Documenting a schematic

Hello everybody ,
I created a diagram of my circuit on kicad, after having finished it I noticed that there were too many connections and that it was not very clear, I want to simplify it, I found examples for simplified diagrams,I want to at least simplify the connections for the decoupling candans, is it possible to do something similar to that in the photo and where can I find the T-shaped symbol?


Thank you in advance for your answer

Those look like simple power symbols, but they are not from KiCad. In KiCad the power symbols have an arrow in them:

It is very easy though to modify the look of a symbol, just hover over it, press [Ctrl + e] to load it in the symbol editor, change what you want and then close the symbol editor again. KiCad will then prompt you whether you want to update the schematic with your modified symbol. (To do it properly, some library management is also needed).

Another common method to cleanup the schematic is to put all “miscellaneous stuff” onto a separate hierarchical sheet. Below I show such a sheet. It has the voltage regulators, decoupling capacitors, spark gaps, and other small miscellaneous things. This leaves the main schematic sheet for all the “interesting” stuff.

To supplement Paul’s anwser. My own ‘religion’ dictates the use of hierarchial labels and busses between the sheets avoid placing actual components in the root sheet itself. This is ofcourse more of a guide line than actual rule. The most smallest designs I just draw in the root schematic.

I use graphical elements to draw things like RJ12 connectors and screw terminals.

I personally think it adds something to readability. In the blink of an eye I can see where the I2C bus goes and what stuff is connected to the bus.

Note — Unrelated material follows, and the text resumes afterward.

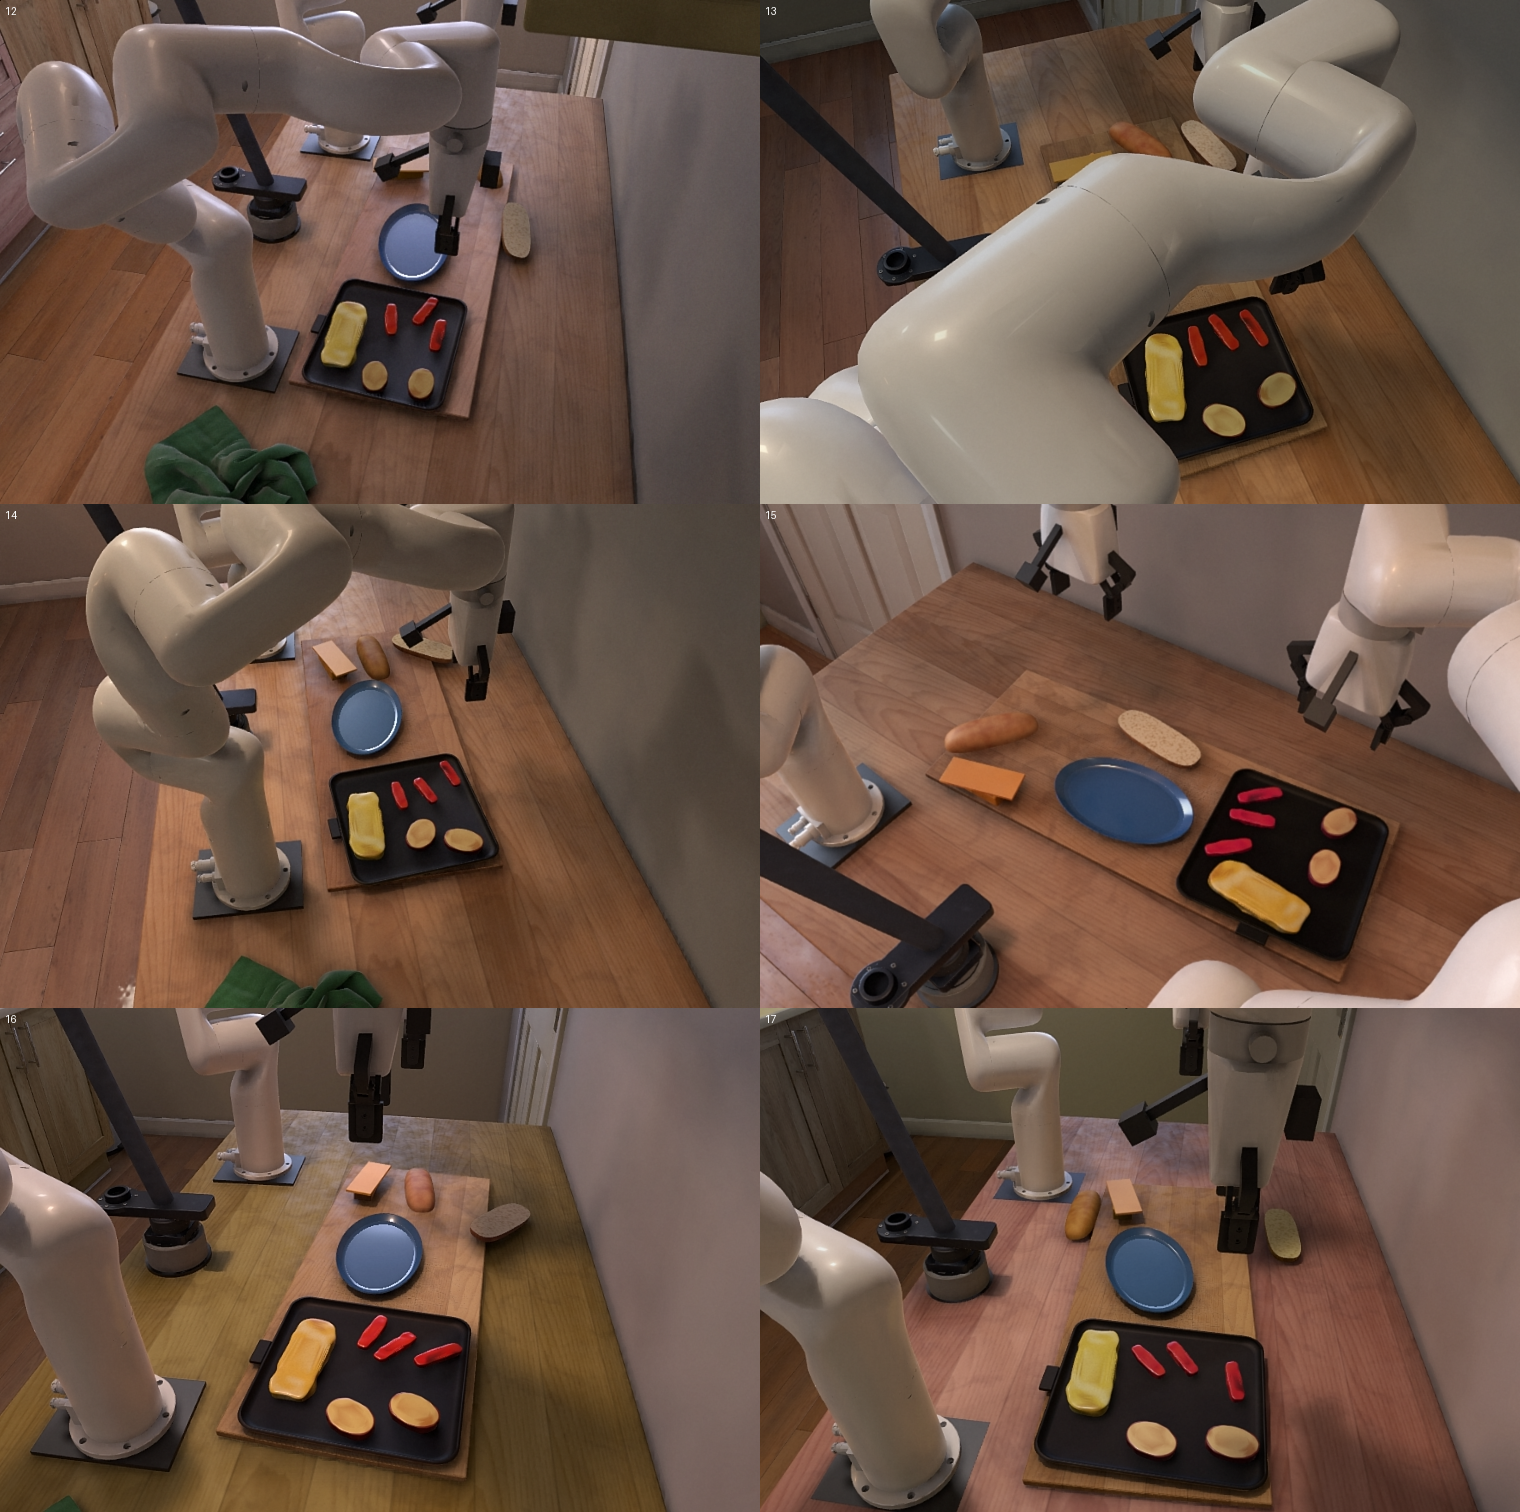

I do sometimes take it to the extreme by even trying to place the sheets in the spots of where I want to eventually place the components. Especially for the connectors this matters to me.

For my very latest design I even made special symbols just for the connectors. I can now import a purely symbolic RJ12 symbol, a barrel jack and a screwterminal (which are all excluded from the board).

Besides looking pritty (im my opinion :wink: ) it serves several other purposes. It does go beyond what you are asking tho…

My main aim next to readability is reusability. I once dumped “my best possible work flow” Best possible workflow on this forum. It goes about not just reusing sheets, but reusing parts of boards as well.

I also do a lot of SMT assembly. So all the symbols in my sheets already have correct footprints and vendor part numbers. Therefor I don’t have to copy paste symbols to my own personal libraries in order to fix that.

I often face repetetive circuitry. Groups of footprints which has to be duplicated 16 times. With schematic sheets I only have the schematic of one of those 16 circuits. Than I can copy paste the sheets.

And doing this also allow me to use replicate layout plugin. Besides making just one schematic, I also can place and route just one of the 16 groups and let the plugin place and route the remaining 15 for me.